ドナルド・トランプを支持する反政府極右組織がFacebook上で人材募集・投票箱の監視を推進している、一方のFacebookは「ポリシー違反のグループを削除している」と主張するも関連組織のページが自動作成されているとの指摘
2020年に行われたアメリカ大統領選挙では、2021年1月にドナルド・トランプ氏を支持するデモ隊がアメリカ連邦議会議事堂を襲撃するという事件が発生しました。2024年11月に行われる大統領選挙でも、トランプ氏を支持する反政府極右組織がFacebook上で人材の募集や投票箱への張り込みといった活動を推進していることが報告されています。
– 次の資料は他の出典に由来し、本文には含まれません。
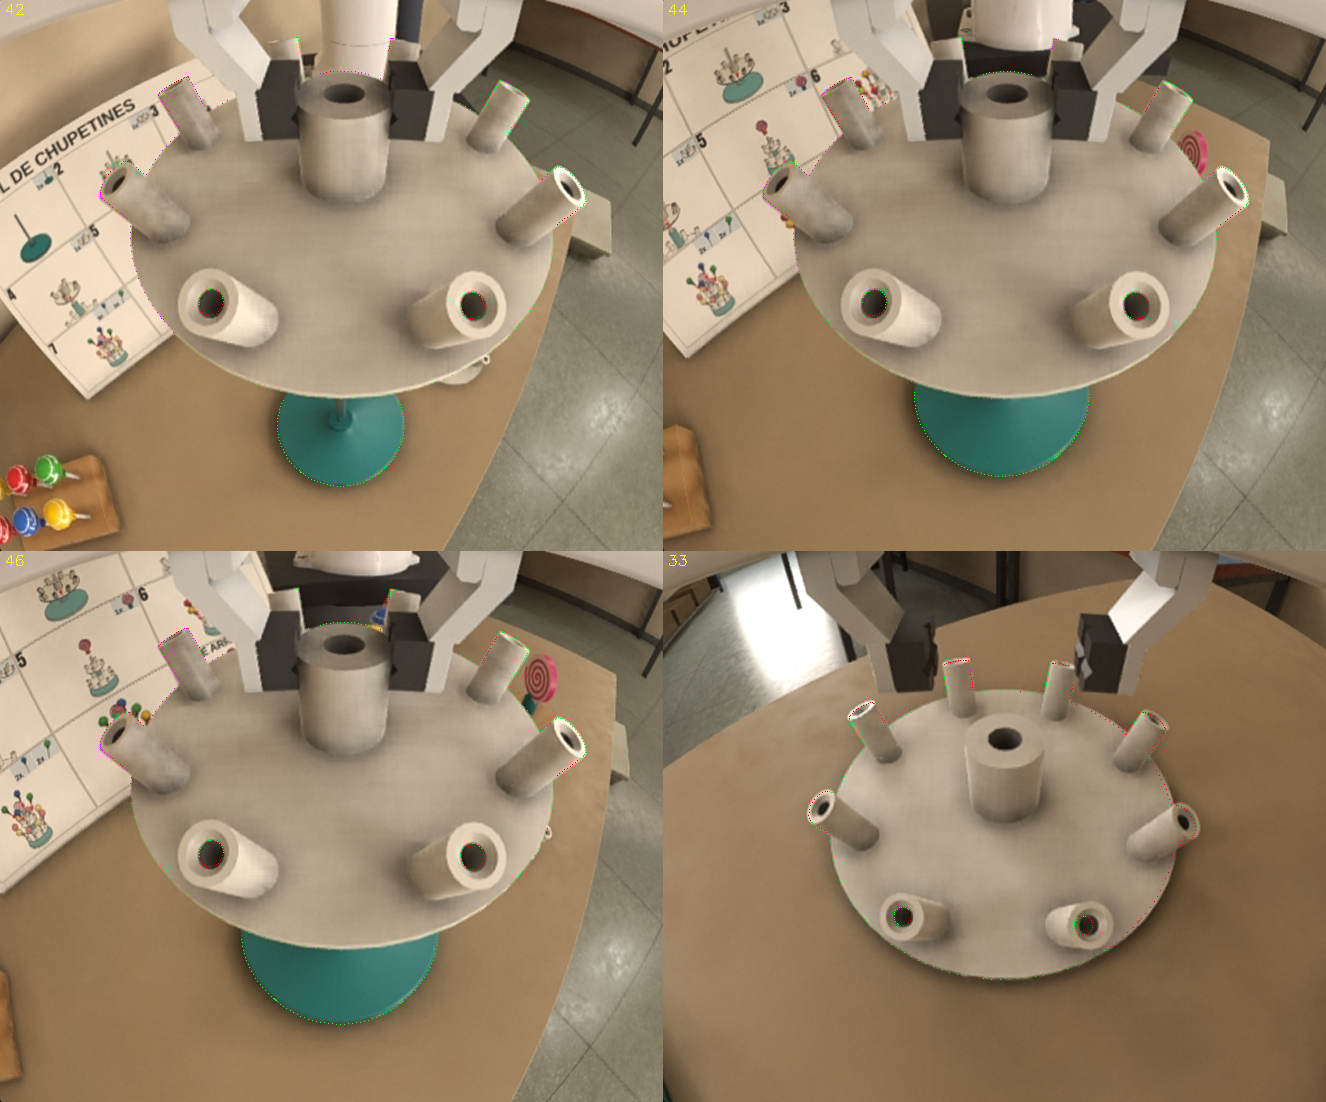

Pro-Trump Militias Are Threatening the Election-and Meta Lets Them | The New Republic
Facebook Is Auto-Generating Militia Group Pages as Extremists Continue to Organize in Plain Sight : r/politics
https://www.reddit.com/r/politics/comments/1geudwt/facebook_is_autogenerating_militia_group_pages_as/
2021年1月6日に発生した連邦議会議事堂の襲撃事件では、デモ隊が数時間にわたって議事堂を占拠した結果、デモの参加者や警察官を含む5人が死亡する事態に発展。この件についてテクノロジー企業の慣行に関する研究機関のTech Transparency Project(TTP)は「連邦議会議事堂の襲撃は数カ月にわたりFacebookで組織されていた」と指摘していました。
過激派による連邦議会議事堂の襲撃は「数カ月にわたりFacebookで組織されていた」との指摘 - GIGAZINE
事件を受けて、トランプ氏支持の反政府組織はさまざまな機関からの厳しい監視にさらされることになりました。一部のグループは「民兵」という単語を自身のウェブサイトから削除して「文民警備隊」「愛国者グループ」と言った間接的な名前に変更し、活動から距離を置くそぶりをみせていたとのこと。
しかし、暴動に関する関心が薄れると、これらのグループは再び活動を開始。TTPはトランプ氏支持の過激派組織に関して、Facebook上で活動する262のグループや193の反政府サイトを発見しました。また、これらのグループやページの一部は大統領選挙が近づいた2024年5月以降に作成されたものでした。
これらのグループでは、選挙が近づくにつれて連携を強めています。「U.S.A. Militia We The People」という反政府グループは「カマラ・ハリス氏が大統領になれば、アメリカ国内で内戦が勃発することになるでしょう。我々は、私たちの国が置かれている悲惨な状況を理解できる人々を探しています」と訴えかけています。
さらに、ウィスコンシン州に拠点を置く「愛国者グループ」は、投票箱の近くに小型カメラを設置して監視を行うよう促しています。また、17万1000人のメンバーを擁する「The Party of Trump」というグループでは、「トランプ支持者がアサルトライフルを持って投票箱を監視する」との提案が行われています。こうした活動を受けて、アメリカ国土安全保障省は「国内の過激派が投票を妨害したり襲撃したりしようとする可能性があります」と法執行機関に警告したことが報じられました。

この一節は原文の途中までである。